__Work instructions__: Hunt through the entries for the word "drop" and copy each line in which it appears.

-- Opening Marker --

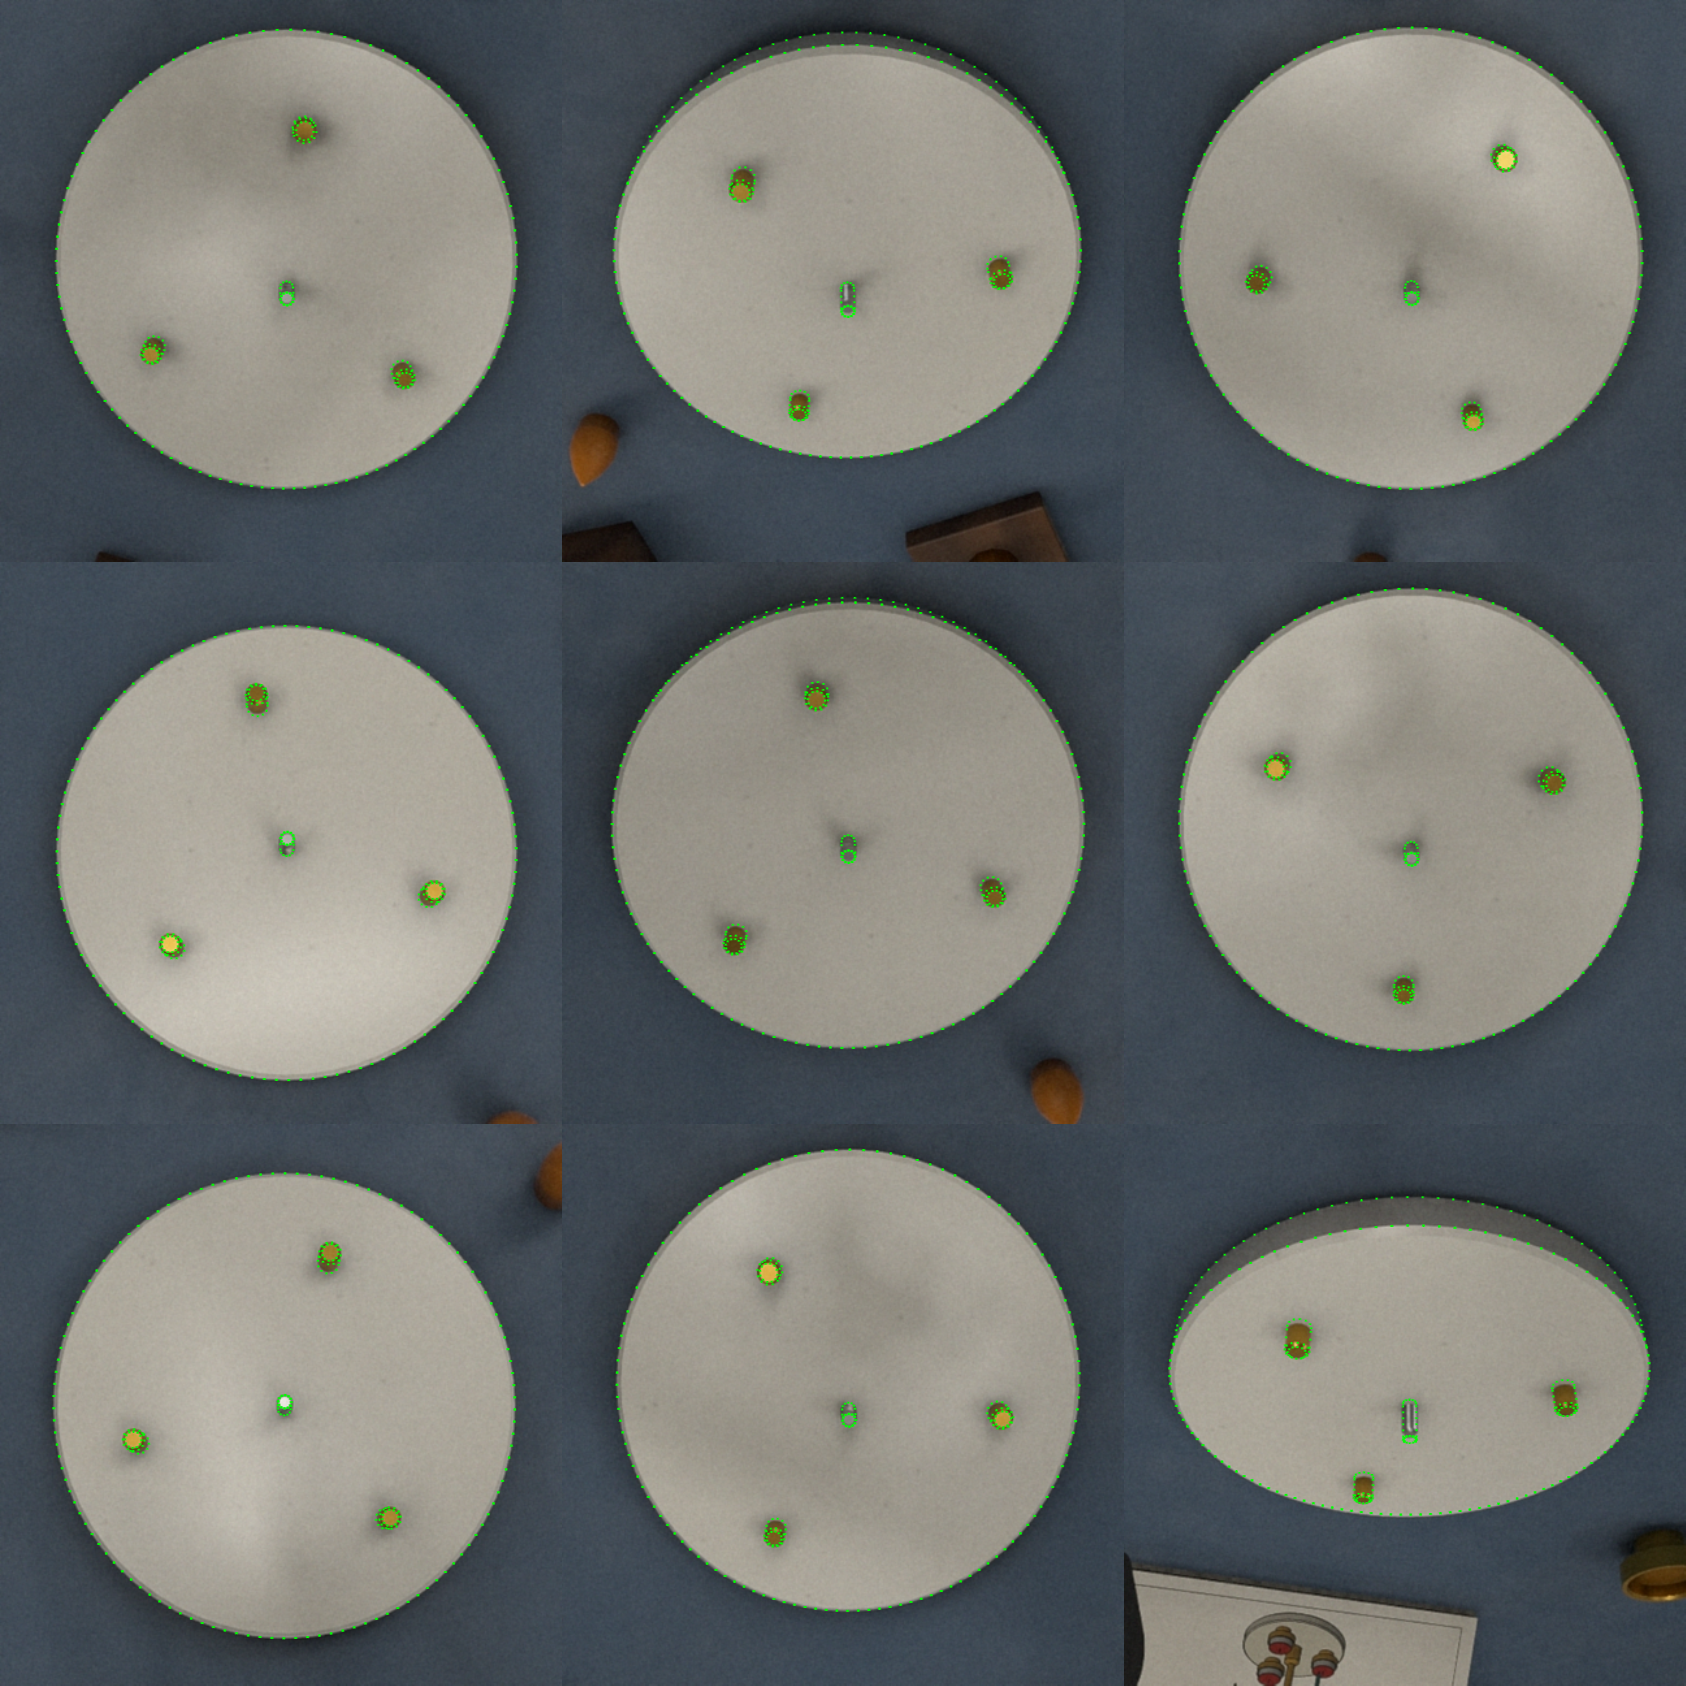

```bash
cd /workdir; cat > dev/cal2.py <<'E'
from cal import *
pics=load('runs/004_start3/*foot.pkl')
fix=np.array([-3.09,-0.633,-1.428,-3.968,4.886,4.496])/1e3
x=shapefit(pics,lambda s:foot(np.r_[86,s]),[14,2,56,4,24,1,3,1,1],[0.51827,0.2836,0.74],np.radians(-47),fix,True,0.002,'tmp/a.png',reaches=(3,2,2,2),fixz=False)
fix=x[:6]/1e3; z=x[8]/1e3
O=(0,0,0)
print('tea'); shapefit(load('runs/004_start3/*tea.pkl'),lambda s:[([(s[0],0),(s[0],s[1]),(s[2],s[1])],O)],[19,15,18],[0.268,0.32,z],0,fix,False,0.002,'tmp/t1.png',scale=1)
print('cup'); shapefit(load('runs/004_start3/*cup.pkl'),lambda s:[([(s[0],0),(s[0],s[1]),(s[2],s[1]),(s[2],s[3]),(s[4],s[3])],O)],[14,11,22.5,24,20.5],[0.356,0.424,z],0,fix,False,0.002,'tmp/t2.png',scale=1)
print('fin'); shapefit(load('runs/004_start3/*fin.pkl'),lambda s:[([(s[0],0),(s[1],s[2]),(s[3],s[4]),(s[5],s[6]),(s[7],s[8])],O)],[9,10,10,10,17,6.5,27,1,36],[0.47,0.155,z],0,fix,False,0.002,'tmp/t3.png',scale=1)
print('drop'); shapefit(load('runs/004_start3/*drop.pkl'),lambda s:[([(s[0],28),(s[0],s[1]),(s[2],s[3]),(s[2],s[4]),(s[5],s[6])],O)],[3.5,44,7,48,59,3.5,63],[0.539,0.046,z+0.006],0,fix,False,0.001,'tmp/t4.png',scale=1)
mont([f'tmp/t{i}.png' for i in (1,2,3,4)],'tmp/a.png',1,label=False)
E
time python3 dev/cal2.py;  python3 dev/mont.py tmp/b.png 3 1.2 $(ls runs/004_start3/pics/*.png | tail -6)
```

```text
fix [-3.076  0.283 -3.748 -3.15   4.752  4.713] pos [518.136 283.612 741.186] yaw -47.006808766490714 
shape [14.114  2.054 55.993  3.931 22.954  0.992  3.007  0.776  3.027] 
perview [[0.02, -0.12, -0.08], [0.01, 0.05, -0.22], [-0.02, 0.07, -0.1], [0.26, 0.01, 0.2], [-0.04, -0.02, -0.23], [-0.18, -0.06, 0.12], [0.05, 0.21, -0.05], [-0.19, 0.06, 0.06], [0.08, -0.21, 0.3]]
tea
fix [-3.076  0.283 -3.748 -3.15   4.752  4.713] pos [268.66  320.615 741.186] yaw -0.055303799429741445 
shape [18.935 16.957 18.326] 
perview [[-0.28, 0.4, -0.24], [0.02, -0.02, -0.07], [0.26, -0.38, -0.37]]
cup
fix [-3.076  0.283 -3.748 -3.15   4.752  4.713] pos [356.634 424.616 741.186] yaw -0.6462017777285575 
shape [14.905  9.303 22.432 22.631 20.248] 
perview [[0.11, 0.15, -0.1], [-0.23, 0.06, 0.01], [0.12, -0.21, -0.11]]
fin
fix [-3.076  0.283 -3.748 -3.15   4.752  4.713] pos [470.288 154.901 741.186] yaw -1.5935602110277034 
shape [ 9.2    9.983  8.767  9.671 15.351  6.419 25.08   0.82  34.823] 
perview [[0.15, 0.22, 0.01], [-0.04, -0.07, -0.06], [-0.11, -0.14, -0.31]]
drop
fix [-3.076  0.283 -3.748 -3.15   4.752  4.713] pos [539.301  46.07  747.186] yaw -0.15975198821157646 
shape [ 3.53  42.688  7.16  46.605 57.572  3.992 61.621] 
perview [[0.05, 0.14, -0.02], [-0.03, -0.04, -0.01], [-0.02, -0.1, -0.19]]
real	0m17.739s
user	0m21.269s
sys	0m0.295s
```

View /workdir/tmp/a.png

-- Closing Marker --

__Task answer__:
print('drop'); shapefit(load('runs/004_start3/*drop.pkl'),lambda s:[([(s[0],28),(s[0],s[1]),(s[2],s[3]),(s[2],s[4]),(s[5],s[6])],O)],[3.5,44,7,48,59,3.5,63],[0.539,0.046,z+0.006],0,fix,False,0.001,'tmp/t4.png',scale=1)
drop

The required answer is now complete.